White Chocolate Frosting
used for White Chocolate Fantasy Cake with Raspberry Filling
(Fix it just before frosting the cake.)
4 oz. white baking bar, chopped
1 1/2 cups whipping cream
1 Tbsp. cold water
1/2 tsp. unflavored gelatin
3 Tbsp. sugar
Chill a medium mixing bowl and the beaters of an electric mixer. Place the white baking
bar and 1/2 cup of the whipping cream in a small heavy saucepan over very low heat,
stirring constantly till baking baking bar starts to melt.
Immediately remove from heat and stir till smooth. Cool completely. In a 1-cup glass
measure combine the cold water and unflavored gelatin. Let stand for 2 minutes.

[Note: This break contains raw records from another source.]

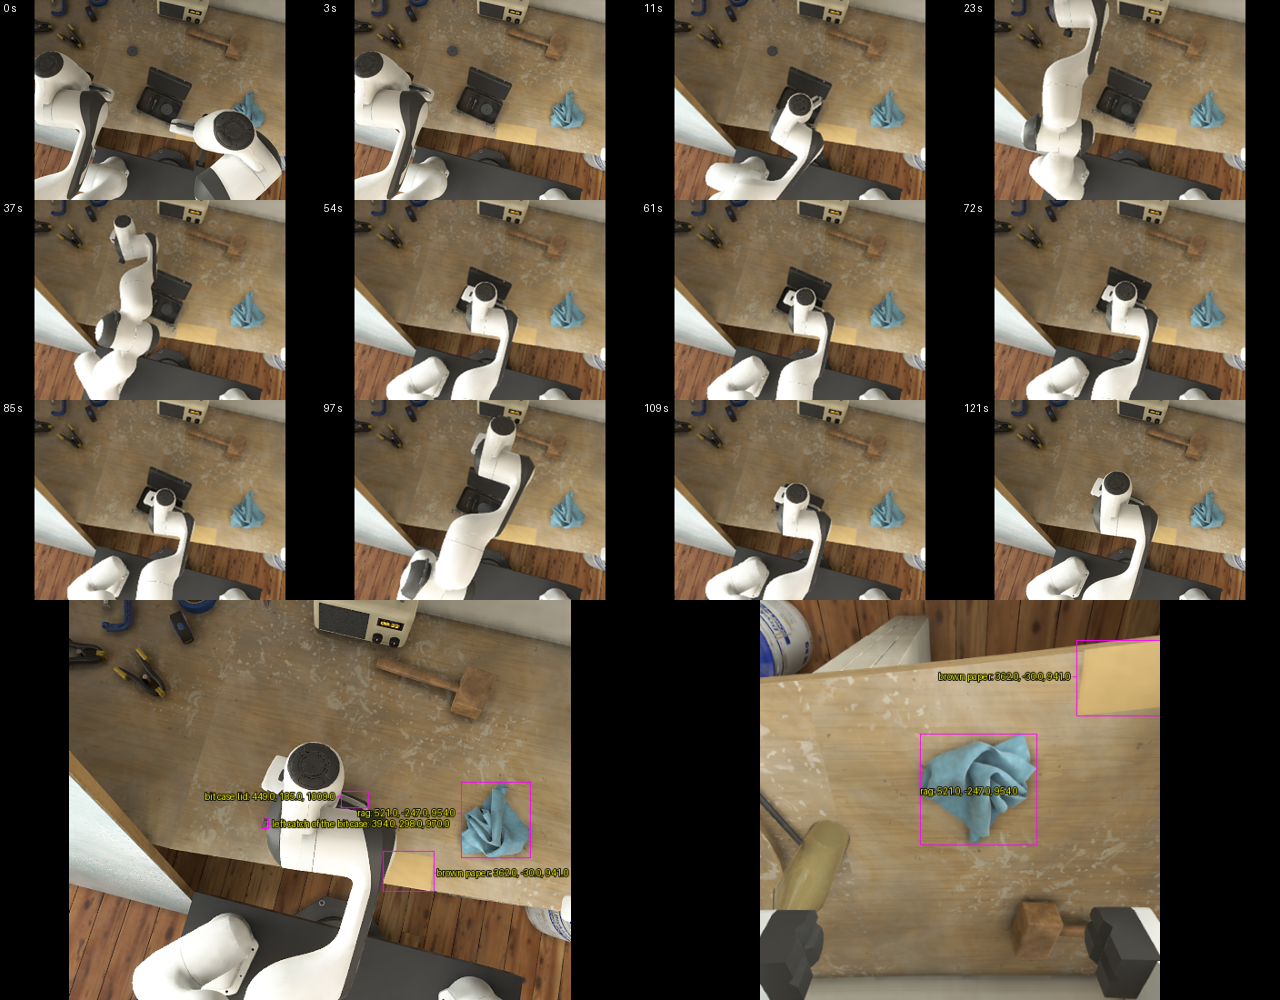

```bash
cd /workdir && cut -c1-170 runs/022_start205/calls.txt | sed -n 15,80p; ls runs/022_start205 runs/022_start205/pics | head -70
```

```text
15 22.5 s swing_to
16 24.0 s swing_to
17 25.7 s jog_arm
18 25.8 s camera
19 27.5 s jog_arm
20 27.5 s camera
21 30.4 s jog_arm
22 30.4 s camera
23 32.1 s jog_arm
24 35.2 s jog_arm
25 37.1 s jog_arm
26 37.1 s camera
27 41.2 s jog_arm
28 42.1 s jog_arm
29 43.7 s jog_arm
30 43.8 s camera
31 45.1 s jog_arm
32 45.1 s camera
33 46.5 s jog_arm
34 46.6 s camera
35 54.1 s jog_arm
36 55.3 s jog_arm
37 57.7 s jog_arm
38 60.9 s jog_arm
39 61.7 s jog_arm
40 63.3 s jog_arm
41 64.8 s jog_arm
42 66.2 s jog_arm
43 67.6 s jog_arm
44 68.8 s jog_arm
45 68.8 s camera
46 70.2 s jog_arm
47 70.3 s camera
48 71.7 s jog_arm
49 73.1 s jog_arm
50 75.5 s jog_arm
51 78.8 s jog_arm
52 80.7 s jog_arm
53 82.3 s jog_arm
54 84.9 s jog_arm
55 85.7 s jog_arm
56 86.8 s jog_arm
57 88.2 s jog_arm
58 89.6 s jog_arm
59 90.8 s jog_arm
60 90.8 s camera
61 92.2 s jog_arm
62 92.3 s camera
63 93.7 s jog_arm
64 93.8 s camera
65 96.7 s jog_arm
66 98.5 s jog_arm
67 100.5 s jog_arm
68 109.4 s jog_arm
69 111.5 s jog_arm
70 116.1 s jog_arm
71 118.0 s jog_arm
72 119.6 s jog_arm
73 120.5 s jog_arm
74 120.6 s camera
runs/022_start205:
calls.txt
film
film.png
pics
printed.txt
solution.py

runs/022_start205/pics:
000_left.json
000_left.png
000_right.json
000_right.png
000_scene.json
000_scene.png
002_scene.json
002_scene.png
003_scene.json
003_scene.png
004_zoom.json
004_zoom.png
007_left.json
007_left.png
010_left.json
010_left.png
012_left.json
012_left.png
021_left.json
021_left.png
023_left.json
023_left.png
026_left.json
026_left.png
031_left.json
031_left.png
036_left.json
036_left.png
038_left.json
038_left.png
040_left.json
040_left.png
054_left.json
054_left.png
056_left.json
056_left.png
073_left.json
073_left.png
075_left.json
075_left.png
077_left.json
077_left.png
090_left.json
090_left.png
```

Place cup in saucepan of boiling water. Heat and stir till gelatin is completely
dissolved. In the chilled mixing bowl beat the remaining 1 cup whipping cream and sugar
with the chilled beaters on medium speed while gradually drizzling gelatin over the
whipping cream mixture. Beat till soft peaks form. Continue beating, gradually adding
cooled baking bar mixture till stiff peaks form.
Do not overbeat! Use immediately to frost cake. Makes about 2 1/2 cups frosting.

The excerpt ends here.